It’s summer; I want spicy, fast and refreshing. Shrimp tacos check all of those boxes. Spice from cayenne and sriracha, crunch and cool from the perfect slaw, and perfectly crispy-on-the-outside and tender-and-juicy on the inside shrimp wrapped in the comfortable carby-ness of a white flour tortilla. YUM.
Both the mayo and the slaw only involve dumping ingredients in a bowl and whisking. Do these first since letting them sit and the flavors meld together really improves the final product. The shrimp is a little messy with the flour, egg, panko dipping, but the effort is well worth the result. A short frying time and assembly and bam- the perfect meal to have with a beer on the deck.

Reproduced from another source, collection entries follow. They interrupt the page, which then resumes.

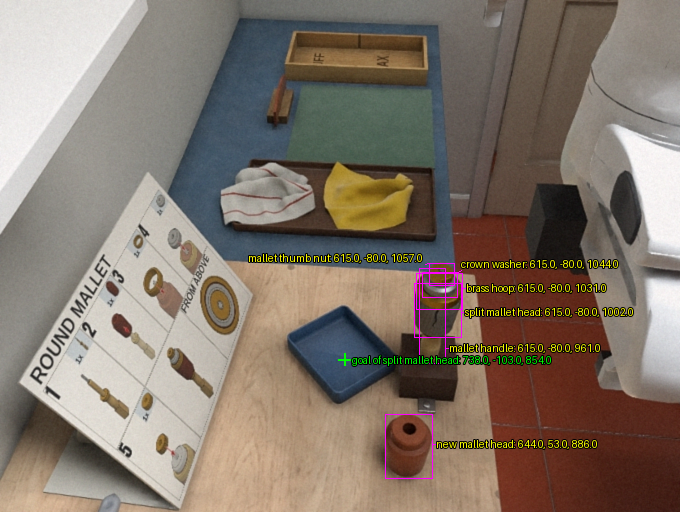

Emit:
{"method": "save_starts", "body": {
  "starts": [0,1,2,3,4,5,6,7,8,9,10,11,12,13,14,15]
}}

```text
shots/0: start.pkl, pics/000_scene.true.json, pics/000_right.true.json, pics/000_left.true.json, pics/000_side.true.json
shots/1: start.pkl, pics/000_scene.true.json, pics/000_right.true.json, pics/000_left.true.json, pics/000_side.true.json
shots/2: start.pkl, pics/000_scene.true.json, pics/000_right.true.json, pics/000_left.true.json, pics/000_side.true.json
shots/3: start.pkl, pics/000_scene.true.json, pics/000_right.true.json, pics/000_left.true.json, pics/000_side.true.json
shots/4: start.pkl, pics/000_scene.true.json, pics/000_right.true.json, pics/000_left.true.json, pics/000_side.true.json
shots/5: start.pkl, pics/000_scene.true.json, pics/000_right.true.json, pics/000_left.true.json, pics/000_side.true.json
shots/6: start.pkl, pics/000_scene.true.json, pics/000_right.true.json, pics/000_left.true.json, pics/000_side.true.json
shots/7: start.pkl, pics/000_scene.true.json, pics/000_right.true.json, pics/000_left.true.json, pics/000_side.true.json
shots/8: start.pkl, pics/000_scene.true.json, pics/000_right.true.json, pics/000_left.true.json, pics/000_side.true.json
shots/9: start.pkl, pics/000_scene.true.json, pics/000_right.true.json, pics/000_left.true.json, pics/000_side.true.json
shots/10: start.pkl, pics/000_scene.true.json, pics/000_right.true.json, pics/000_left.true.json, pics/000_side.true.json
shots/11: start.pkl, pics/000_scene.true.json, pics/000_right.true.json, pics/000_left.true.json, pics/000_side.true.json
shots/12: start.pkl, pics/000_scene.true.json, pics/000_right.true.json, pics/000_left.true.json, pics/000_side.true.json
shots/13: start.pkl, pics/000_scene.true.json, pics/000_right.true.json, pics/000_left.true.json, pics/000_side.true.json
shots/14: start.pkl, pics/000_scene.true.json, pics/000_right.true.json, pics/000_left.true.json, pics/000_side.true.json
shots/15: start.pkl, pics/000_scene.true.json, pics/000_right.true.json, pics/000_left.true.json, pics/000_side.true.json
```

1 pound peeled and deveined shrimp
6 flour tortillas
1 1/2 cups seasoned panko breadcrumbs
3 whisked eggs
3/4 cup flour
1 teaspoon salt
pepper to taste
vegetable oil for frying
2 cups coleslaw mix (red and green cabbage, carrot)
1/3 cup pickled red onion slices
3 tablespoons mayo
2 tablespoons lime juice
pinch cayenne pepper
1/2 teaspoon salt
1/2 cup mayo
2 tablespoons sriracha
In a bowl, whisk together the mayo and sriracha. Set aside until ready to use.
In another bowl, combine the coleslaw blend, mayo, lime juice, pickled onion, salt, pepper and cayenne. Toss well and set side until ready to use.
Put the breadcrumbs in a bowl, the whisked eggs in another bowl, and the flour, salt and pepper in a third and final bowl.
Heat a large skilled over medium heat with 1 inch of oil in the pan. Coat the shrimp with flour, egg then panko, and fry the shrimp about 2 minutes each side. Remove to a paper towel lined plate to rest.
In the flour tortilla, place the shrimp, slaw, and sriracha mayo. Devour!